Ex-Fort Worth police officer Aaron Dean charged with murder after shooting Atatiana Jefferson in her home




Ex-Fort Worth police officer Aaron Dean charged with murder after shooting Atatiana Jefferson in her home
Ex-Fort Worth police officer Aaron Dean charged with murder after shooting Atatiana Jefferson in her home  

A Fort Worth police officer who fatally shot a black woman in her home while she played video games with her 8-year-old nephew was charged with murder Monday, just hours after he resigned from the force.

Aaron Dean, who is white, was booked into Tarrant County Jail on a $200,000 bond.

Interim Police Chief Ed Kraus said Dean would have been fired and is considered dishonorably discharged from the department. Kraus said the U.S. Justice Department will examine the case for possible civil rights violations.

Atatiana "Tay" Jefferson, 28, was shot through her bedroom window early Saturday by an officer responding to a call from a neighbor who was concerned because her doors were open.

Her family was relieved by Dean's arrest, said S. Lee Merritt, a lawyer for the Jeffersons. He added the family "needs to see this through to a vigorous prosecution and appropriate sentencing."

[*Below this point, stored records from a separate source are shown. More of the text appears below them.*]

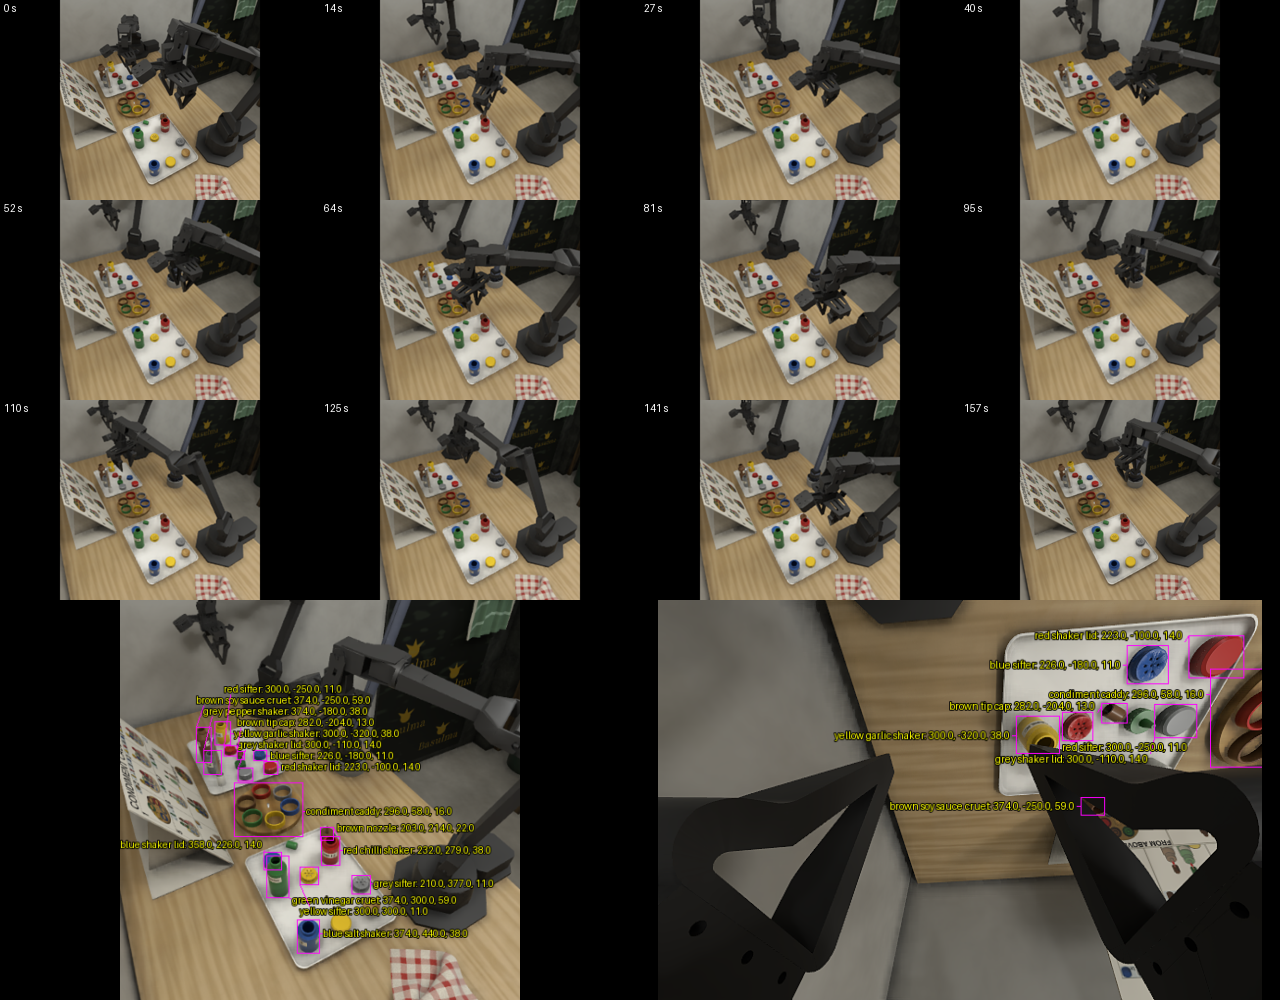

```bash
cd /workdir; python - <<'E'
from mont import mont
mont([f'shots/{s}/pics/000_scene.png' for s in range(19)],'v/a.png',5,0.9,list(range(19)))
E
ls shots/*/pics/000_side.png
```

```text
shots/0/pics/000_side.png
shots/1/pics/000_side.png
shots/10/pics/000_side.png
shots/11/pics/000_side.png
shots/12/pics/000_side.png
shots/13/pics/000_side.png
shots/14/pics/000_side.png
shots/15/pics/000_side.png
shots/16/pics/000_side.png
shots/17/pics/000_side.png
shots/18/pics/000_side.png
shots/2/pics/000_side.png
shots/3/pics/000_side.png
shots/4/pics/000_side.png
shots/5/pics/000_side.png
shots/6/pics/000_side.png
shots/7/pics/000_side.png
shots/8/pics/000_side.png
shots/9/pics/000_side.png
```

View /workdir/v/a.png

Earlier Monday, family members held a news conference demanding that the officer be fired and criminally charged. Ashley Carr said her sister was killed by the officer's "reckless act," and the federal government should take over the investigation.

"There is simply no justification for his actions," she said. "We demand justice for Atatiana through an independent and thorough investigation."

Jefferson's brother, Adarius Carr, said: "This man murdered someone. He should be arrested."

Authorities arrested Dean at about 6 p.m., Sgt. Chris Daniels said at a news conference on Monday night. Police are "diligently" conducting a criminal investigation of the incident, Daniels added, and are working with the Tarrant County District Attorney's Office.

"We understand that this is a tough and tragic event, not only for her family but for the community," Daniels said. "We value the trust that we've had with our community. We will continue to build that trust."

Dean posted bail late Monday, CNN and the New York Times reported.

Investigators were scheduled to interview him Monday, police Lt. Brandon O'Neil said. Police also released audio of a neighbor's call to a nonemergency phone number that sent officers to the home.

Jefferson worked as a pharmaceutical sales representative. The officer had served on the force for 18 months. The shooting took place less than two weeks after former Dallas police officer Amber Guyger was convicted of murdering Botham Jean, a black man shot in 2018 as he ate ice cream in his home.

Merritt said police not only violated Jefferson's rights but also made "common sense" mistakes. He called release of a photo of a gun found in the bedroom "obscene," saying no connection had been made between the gun and the shooting.

Mayor Betsy Price agreed Monday that the gun found in Jefferson's home was "irrelevant."

"Atatiana was a victim ... unjustly taken from her family," Price said.

Merritt said the victim's nephew told him the duo had been up late playing "Halo" - with the doors open to enjoy the cool fall breeze - when they heard noise outside her bedroom window.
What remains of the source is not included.